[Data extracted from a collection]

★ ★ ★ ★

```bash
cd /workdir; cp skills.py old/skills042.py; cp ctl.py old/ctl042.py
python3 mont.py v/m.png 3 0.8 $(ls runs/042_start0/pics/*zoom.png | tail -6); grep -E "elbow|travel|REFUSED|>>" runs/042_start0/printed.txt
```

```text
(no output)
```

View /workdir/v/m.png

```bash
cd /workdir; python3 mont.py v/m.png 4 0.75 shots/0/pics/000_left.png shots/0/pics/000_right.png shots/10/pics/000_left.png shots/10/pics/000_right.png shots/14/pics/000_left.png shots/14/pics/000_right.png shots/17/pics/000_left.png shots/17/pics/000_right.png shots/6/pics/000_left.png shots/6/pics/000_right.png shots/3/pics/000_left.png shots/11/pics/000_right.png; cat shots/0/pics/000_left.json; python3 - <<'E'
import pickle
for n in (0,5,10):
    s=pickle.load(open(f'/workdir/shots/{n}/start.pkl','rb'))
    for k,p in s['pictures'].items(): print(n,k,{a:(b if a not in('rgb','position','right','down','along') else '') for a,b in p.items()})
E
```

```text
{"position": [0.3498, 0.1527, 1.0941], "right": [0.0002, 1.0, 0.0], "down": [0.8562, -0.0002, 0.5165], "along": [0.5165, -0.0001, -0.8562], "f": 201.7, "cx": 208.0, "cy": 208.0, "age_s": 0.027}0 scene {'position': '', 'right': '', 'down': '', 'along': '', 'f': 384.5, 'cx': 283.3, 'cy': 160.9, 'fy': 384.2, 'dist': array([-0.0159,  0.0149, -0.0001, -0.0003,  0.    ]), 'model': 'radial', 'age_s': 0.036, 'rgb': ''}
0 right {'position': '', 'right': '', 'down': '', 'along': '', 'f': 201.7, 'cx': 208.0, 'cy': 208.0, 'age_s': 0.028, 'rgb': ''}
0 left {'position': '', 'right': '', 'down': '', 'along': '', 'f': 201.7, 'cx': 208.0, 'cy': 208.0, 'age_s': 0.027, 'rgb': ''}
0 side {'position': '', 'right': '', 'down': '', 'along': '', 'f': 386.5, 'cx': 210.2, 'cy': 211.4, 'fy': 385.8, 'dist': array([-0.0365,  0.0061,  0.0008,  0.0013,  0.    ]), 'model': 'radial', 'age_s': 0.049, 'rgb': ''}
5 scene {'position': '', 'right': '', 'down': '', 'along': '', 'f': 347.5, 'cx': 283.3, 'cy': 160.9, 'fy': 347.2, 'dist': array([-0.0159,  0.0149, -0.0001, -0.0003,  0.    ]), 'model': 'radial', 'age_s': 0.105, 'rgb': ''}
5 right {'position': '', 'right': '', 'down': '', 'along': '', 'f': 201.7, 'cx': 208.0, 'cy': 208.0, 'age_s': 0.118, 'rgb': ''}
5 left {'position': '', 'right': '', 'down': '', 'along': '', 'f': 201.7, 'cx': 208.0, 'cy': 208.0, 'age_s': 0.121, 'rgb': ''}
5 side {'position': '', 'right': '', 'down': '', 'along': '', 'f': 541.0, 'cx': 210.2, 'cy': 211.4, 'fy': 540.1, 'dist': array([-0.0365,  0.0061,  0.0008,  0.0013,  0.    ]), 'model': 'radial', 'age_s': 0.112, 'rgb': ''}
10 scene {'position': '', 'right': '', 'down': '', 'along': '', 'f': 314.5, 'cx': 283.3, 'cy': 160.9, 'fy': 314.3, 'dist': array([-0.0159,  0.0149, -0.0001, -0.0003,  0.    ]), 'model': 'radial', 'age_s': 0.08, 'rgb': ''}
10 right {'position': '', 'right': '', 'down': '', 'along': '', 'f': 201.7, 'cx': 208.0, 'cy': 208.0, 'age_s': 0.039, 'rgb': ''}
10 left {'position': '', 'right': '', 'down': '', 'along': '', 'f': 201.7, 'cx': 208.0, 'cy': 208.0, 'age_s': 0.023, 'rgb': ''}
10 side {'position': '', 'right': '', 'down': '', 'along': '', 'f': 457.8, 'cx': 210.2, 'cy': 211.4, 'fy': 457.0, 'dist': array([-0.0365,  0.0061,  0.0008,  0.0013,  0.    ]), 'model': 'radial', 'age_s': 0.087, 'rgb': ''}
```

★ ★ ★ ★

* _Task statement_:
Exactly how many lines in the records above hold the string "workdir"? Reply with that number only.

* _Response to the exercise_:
4